Мгновение он смотрит в сторону, а потом, придерживая цилиндр, заглядывает вниз, вздыхает, качает головой и что-то бормочет себе под нос.
— Что-то не так? — взволнованно интересуюсь я.
— Нет! Да! Пора. Пора, Элли. Время пришло, — решительно обрубает он.
— Время?..
— Да! Время расстаться с этими перчатками. Как они мне надоели! Чувствовать мир через броню, постигать реальность через барьер не многим лучше, чем совершать подвиги, глотнув эликсира Моретти. Я больше не хочу, чтобы что-то меня сдерживало, — и он, безжалостно сминая тонкую кожу, срывает темные перчатки и с ненавистью швыряет их в котел. А потом зачарованно рассматривает свои ладони с обеих сторон, точно видит их впервые, и касается моего лица, большими пальцами рисуя круги на нежной коже щек. Между его бровями залегает маленькая морщинка, а выражение глаз смягчается, как забытое на столе сливочное масло. Наконец, с трепетом он касается моего округлившегося живота, попеременно качая и кивая головой, точно не в силах определиться с эмоциями.
— Это девочка, — шепчу я, вытирая увлажнившиеся глаза.
— Хм, знаешь, этого стоило ожидать. Я всегда был просто магнитом для женщин. Ты, Шарлотта и теперь еще вот… Может, назовем ее Франческой в честь…? Ладно-ладно, понял, глупая идея.

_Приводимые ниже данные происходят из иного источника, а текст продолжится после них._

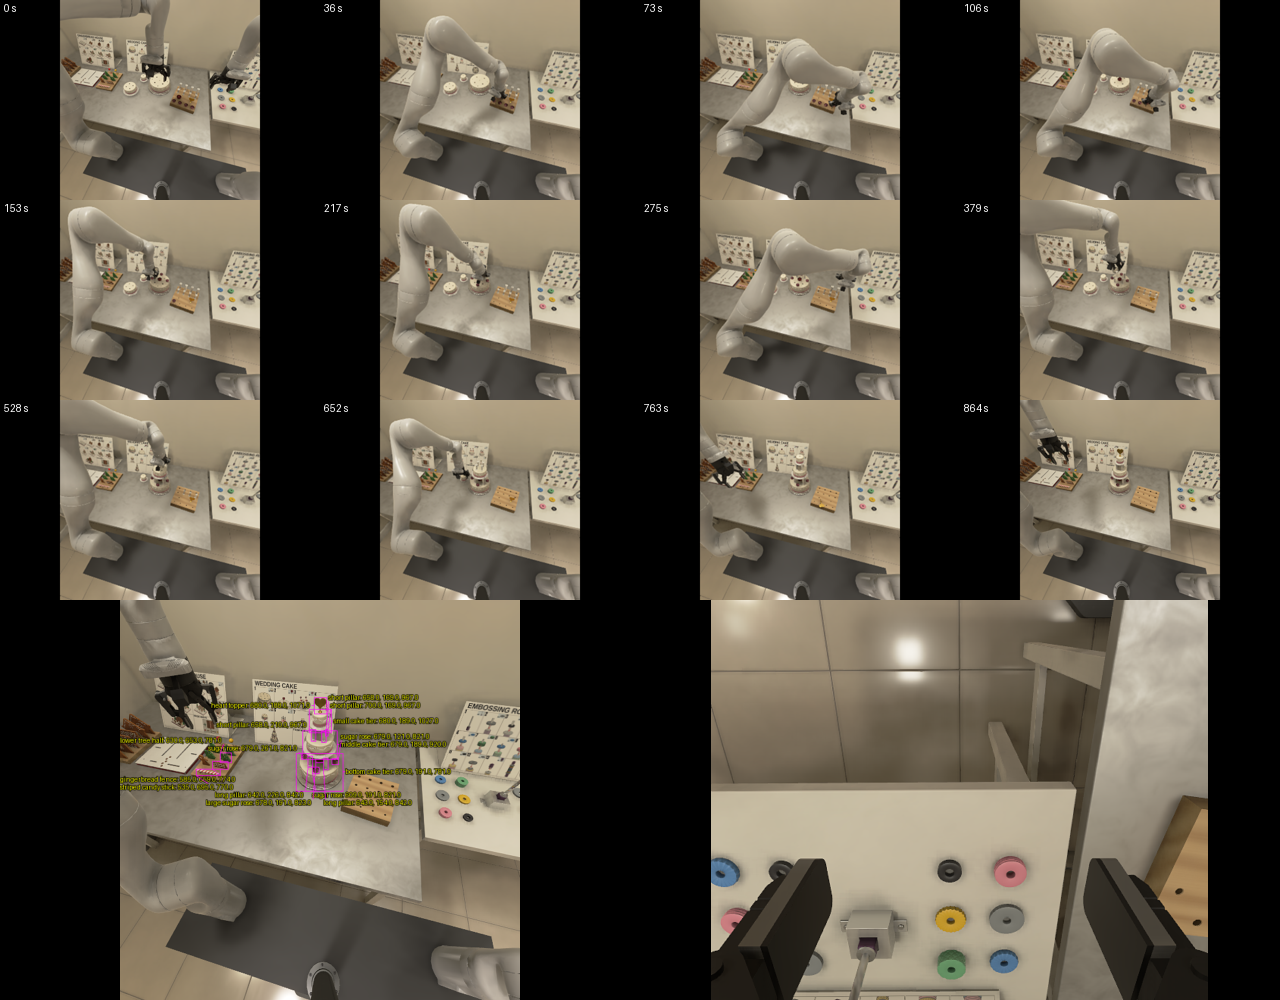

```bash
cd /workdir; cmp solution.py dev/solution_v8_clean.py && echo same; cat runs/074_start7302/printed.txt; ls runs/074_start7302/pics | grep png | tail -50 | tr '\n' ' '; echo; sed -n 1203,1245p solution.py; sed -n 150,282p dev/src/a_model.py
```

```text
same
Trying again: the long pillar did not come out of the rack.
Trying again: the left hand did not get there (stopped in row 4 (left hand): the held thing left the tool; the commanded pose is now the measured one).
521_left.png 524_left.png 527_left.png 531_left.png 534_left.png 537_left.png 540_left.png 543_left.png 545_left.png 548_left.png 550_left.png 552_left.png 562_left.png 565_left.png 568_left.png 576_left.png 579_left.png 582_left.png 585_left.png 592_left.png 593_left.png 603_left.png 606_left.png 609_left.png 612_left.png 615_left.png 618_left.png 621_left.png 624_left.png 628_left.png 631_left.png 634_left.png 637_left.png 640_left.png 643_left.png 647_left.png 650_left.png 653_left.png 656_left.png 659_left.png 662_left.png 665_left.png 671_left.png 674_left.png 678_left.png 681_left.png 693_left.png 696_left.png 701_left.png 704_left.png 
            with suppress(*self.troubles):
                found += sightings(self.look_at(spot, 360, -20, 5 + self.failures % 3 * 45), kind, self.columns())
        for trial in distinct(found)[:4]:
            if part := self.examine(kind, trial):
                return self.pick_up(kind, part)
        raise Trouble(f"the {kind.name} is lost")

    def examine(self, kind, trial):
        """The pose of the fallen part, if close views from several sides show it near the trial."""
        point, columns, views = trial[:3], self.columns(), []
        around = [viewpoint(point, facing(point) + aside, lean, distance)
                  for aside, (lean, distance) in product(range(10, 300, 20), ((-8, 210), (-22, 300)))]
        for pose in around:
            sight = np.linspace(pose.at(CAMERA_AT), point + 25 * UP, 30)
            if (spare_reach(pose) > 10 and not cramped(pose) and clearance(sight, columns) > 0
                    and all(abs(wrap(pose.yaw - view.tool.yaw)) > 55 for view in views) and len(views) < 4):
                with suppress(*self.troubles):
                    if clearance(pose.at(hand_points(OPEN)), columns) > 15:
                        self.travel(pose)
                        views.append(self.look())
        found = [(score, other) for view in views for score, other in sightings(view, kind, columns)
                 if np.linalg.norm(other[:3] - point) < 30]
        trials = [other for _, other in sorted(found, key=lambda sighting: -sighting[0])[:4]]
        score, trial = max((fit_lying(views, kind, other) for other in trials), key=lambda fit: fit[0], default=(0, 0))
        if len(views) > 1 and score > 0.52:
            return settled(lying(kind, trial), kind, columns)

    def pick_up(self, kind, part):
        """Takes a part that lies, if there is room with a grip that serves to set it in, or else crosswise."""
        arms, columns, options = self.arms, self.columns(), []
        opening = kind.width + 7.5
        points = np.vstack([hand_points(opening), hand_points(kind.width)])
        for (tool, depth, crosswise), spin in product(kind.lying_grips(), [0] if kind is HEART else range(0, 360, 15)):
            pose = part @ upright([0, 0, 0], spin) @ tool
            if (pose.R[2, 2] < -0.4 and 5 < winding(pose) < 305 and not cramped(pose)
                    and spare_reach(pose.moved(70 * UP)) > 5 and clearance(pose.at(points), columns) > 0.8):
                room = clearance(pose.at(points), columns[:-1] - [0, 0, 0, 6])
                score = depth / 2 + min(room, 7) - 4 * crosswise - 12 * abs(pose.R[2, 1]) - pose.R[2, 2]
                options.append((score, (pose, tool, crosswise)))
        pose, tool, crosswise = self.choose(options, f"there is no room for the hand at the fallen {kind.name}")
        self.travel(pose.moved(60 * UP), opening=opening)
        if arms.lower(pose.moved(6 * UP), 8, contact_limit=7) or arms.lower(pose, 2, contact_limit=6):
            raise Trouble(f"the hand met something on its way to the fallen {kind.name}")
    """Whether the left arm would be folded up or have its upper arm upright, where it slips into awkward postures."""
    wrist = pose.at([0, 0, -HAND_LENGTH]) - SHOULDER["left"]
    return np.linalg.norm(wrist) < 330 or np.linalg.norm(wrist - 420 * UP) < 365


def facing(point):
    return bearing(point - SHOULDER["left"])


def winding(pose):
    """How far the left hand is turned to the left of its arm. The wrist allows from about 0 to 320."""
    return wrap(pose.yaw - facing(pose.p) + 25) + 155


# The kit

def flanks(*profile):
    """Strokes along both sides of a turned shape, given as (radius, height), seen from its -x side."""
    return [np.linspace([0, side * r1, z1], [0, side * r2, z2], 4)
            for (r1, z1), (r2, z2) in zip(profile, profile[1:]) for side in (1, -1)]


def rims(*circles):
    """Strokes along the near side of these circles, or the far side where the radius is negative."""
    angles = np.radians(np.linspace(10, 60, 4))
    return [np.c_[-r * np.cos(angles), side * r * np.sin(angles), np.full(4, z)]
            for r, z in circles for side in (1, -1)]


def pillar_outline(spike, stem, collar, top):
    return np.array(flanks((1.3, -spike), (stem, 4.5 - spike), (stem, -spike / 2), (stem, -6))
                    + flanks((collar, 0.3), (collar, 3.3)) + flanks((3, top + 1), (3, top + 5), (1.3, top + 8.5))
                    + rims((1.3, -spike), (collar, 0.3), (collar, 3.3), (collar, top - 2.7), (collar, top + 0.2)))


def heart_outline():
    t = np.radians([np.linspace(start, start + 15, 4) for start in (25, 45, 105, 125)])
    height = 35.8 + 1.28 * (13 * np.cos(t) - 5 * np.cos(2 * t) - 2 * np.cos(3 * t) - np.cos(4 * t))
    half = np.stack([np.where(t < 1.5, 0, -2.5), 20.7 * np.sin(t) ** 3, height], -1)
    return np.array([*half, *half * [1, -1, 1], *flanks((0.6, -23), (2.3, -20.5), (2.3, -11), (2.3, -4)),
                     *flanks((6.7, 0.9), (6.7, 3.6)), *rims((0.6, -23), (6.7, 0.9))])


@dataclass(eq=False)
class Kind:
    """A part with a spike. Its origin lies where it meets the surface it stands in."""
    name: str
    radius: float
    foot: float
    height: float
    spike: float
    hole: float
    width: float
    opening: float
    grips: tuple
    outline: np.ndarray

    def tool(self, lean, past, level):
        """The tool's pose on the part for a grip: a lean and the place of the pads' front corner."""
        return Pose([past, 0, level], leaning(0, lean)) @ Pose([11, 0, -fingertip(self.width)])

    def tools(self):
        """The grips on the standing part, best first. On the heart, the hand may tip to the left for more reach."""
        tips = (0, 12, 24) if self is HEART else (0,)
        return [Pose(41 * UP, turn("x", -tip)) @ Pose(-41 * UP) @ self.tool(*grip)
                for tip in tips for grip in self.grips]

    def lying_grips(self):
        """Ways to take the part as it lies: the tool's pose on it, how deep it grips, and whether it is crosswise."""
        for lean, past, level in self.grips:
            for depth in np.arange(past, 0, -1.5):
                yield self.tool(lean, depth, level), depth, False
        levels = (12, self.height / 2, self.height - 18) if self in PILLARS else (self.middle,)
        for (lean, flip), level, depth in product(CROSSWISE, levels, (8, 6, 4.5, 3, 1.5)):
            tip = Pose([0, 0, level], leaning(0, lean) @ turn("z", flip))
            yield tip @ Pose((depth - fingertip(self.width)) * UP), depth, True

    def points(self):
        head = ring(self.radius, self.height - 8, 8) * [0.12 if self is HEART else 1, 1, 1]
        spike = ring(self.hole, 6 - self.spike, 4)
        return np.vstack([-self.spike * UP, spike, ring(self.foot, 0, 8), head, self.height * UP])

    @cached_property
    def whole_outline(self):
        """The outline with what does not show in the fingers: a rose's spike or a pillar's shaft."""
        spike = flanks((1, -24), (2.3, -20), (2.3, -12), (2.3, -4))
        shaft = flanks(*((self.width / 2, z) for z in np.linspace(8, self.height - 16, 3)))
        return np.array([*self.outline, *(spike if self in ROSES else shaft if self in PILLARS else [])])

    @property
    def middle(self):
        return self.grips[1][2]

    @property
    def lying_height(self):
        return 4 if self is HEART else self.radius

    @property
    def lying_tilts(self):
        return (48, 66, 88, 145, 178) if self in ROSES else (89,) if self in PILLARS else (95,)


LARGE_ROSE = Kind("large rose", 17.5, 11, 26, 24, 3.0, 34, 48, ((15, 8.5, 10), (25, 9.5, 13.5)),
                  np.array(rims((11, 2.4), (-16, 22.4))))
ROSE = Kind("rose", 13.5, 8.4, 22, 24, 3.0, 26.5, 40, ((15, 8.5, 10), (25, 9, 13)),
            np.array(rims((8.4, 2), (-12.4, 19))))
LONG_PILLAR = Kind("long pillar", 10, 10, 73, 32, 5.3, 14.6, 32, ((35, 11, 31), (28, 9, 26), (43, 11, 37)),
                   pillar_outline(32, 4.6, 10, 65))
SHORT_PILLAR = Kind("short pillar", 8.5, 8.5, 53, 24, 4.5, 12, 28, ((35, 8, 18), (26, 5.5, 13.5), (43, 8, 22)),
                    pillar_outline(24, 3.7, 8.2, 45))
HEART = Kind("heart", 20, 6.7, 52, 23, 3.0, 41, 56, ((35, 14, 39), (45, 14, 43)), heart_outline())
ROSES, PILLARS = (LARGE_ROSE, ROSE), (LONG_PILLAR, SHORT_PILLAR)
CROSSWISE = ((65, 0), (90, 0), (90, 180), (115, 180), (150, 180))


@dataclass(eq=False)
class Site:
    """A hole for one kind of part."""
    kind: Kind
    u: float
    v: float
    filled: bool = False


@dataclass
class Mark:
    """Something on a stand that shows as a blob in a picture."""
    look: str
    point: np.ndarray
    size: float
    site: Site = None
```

Когда-то мы с Эдом возвращались из школы домой и он сказал мне, что быть счастливой не в моей природе. Что я живу мечтами или прошлым, что слишком много анализирую, что пребывая в своей голове, я упускаю вещи, которые по-настоящему важны. Я думаю, что тогда он был прав. А еще я думаю, что скажи он мне это снова, то точно бы ошибся.
Я изменилась. Я смотрю в будущее без страха, я готова жить по принципам, в которые верю, и у меня совсем нет времени, чтобы скучать. Я живу в невообразимо, бесконечно сложном мире, который все хотят, но не могут объяснить.